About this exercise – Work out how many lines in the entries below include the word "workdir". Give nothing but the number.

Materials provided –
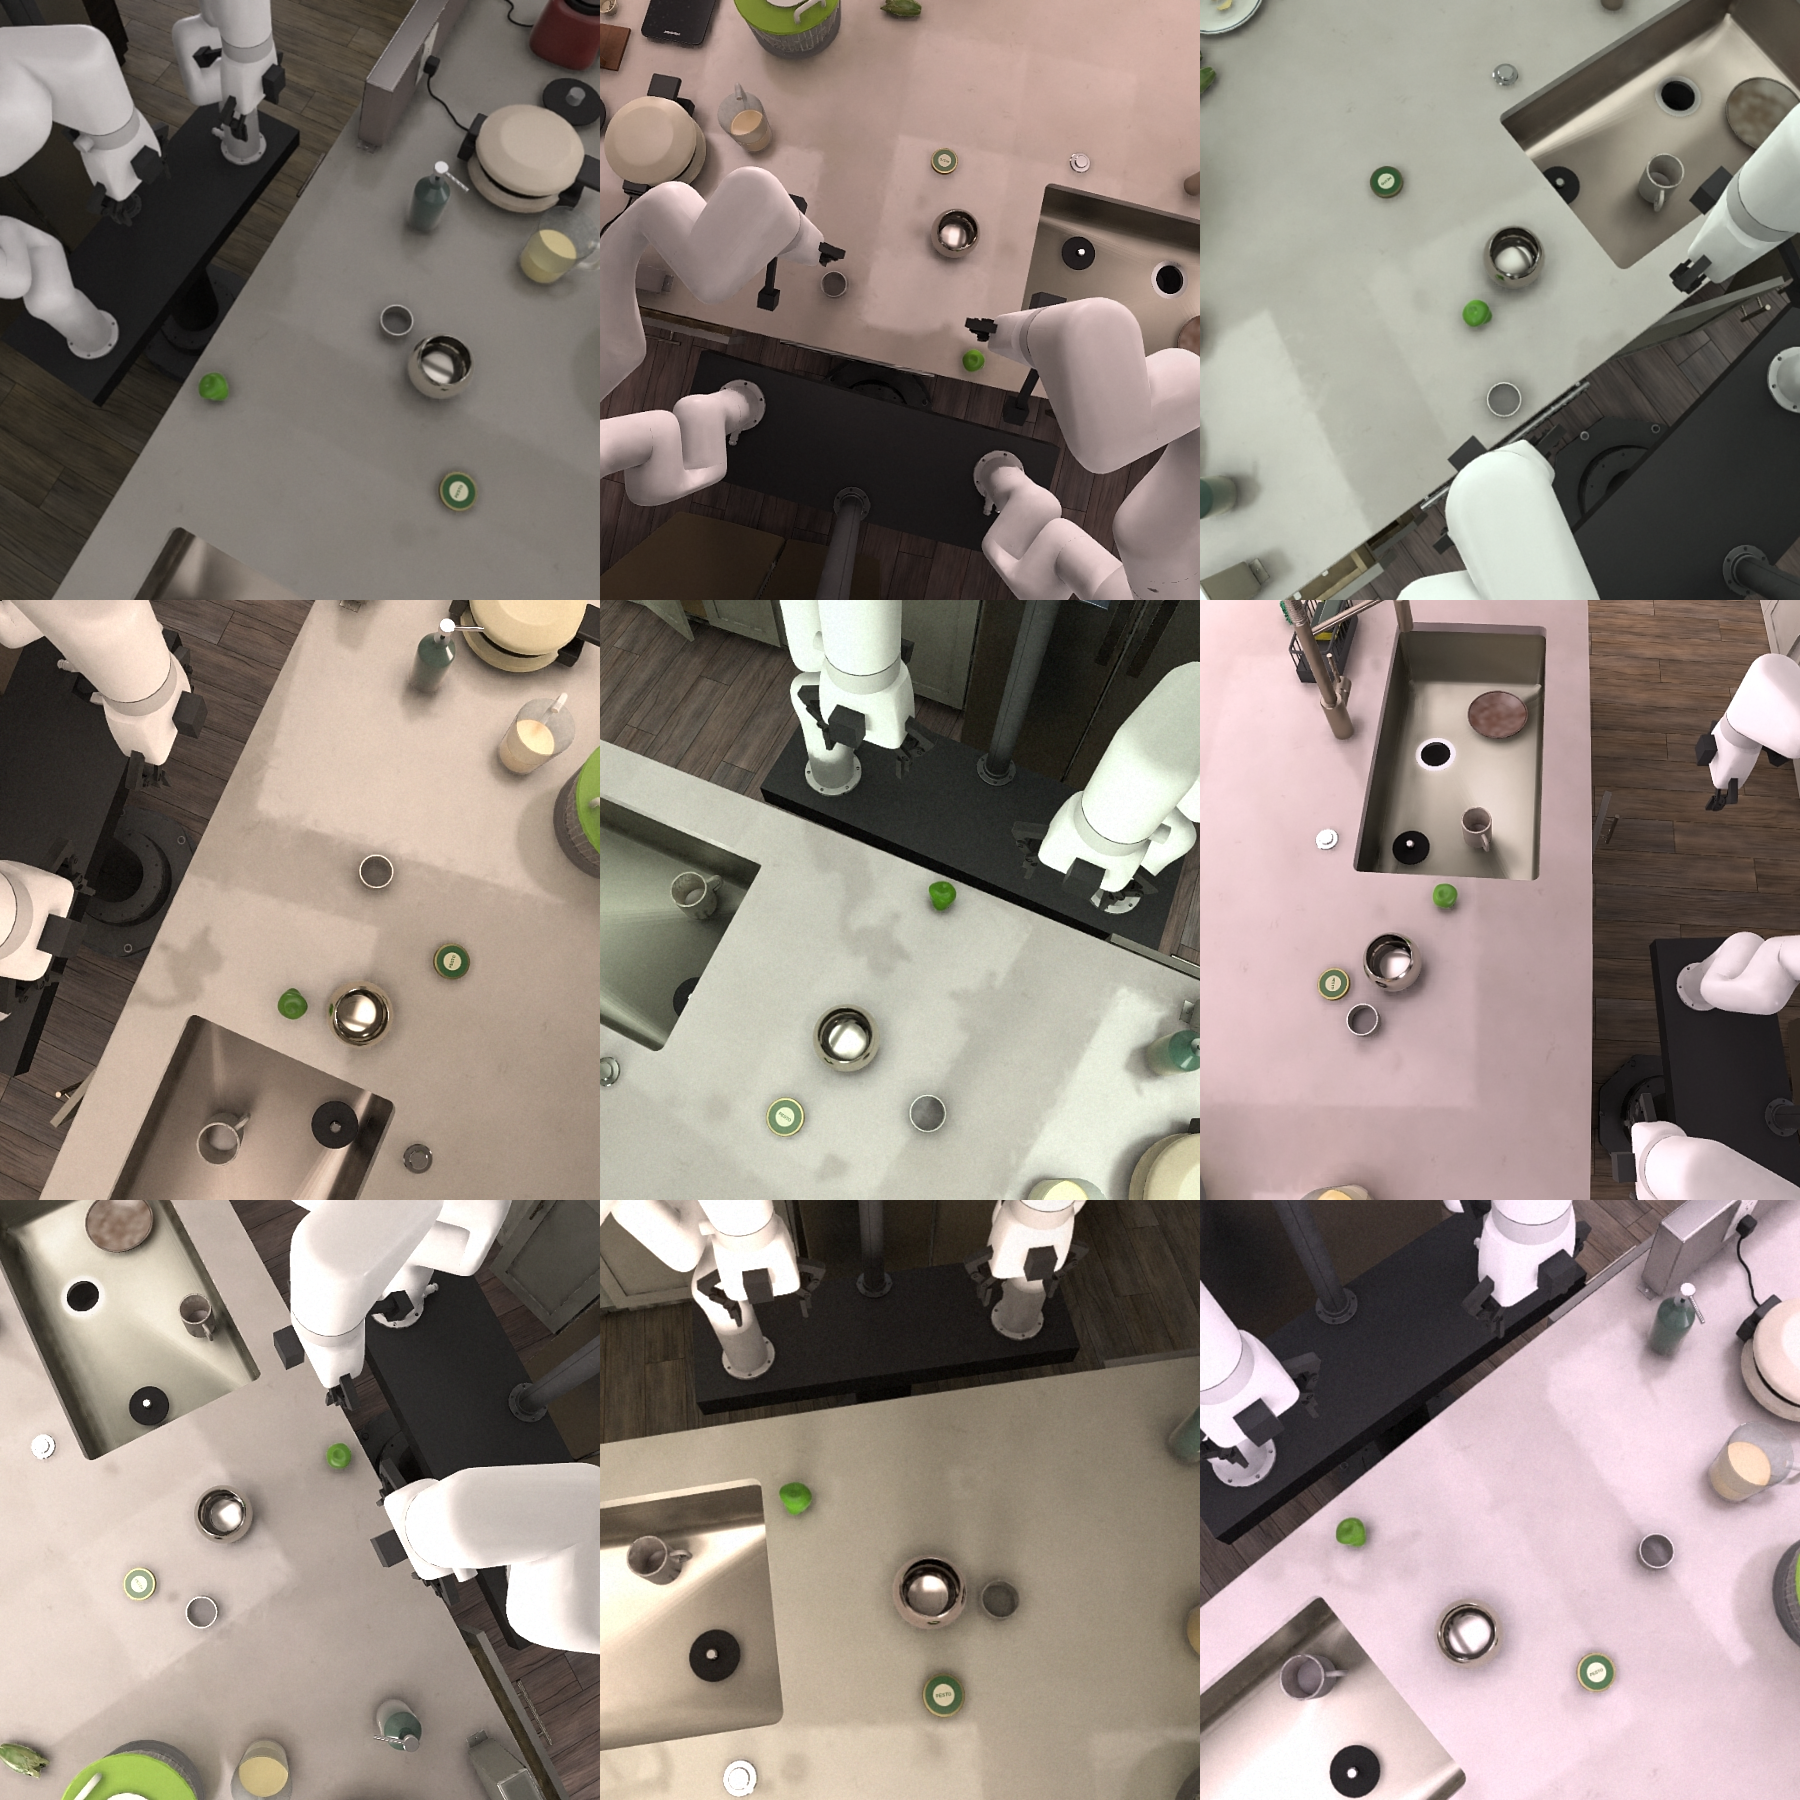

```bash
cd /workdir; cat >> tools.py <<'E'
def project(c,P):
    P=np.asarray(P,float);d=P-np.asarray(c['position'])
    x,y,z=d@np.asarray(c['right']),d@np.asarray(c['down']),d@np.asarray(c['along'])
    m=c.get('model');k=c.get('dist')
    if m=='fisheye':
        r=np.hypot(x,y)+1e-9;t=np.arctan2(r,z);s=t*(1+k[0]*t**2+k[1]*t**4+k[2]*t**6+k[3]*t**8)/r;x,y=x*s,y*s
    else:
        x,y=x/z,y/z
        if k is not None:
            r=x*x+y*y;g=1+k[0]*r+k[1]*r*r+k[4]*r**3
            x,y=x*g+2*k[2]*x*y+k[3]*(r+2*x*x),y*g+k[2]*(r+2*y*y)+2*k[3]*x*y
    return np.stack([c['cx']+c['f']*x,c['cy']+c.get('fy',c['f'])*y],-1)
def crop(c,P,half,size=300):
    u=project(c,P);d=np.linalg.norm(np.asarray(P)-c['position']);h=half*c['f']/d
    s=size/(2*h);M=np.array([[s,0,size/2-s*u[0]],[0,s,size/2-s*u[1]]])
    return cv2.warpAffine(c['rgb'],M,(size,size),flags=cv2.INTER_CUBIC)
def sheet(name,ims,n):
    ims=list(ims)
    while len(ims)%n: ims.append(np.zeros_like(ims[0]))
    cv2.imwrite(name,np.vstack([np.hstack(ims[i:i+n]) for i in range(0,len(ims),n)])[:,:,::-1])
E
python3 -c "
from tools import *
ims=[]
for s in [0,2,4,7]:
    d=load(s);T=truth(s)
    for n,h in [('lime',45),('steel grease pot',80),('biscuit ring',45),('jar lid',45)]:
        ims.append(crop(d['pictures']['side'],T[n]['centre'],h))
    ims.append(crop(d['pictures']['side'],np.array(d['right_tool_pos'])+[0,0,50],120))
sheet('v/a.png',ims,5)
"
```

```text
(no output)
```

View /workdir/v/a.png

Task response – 2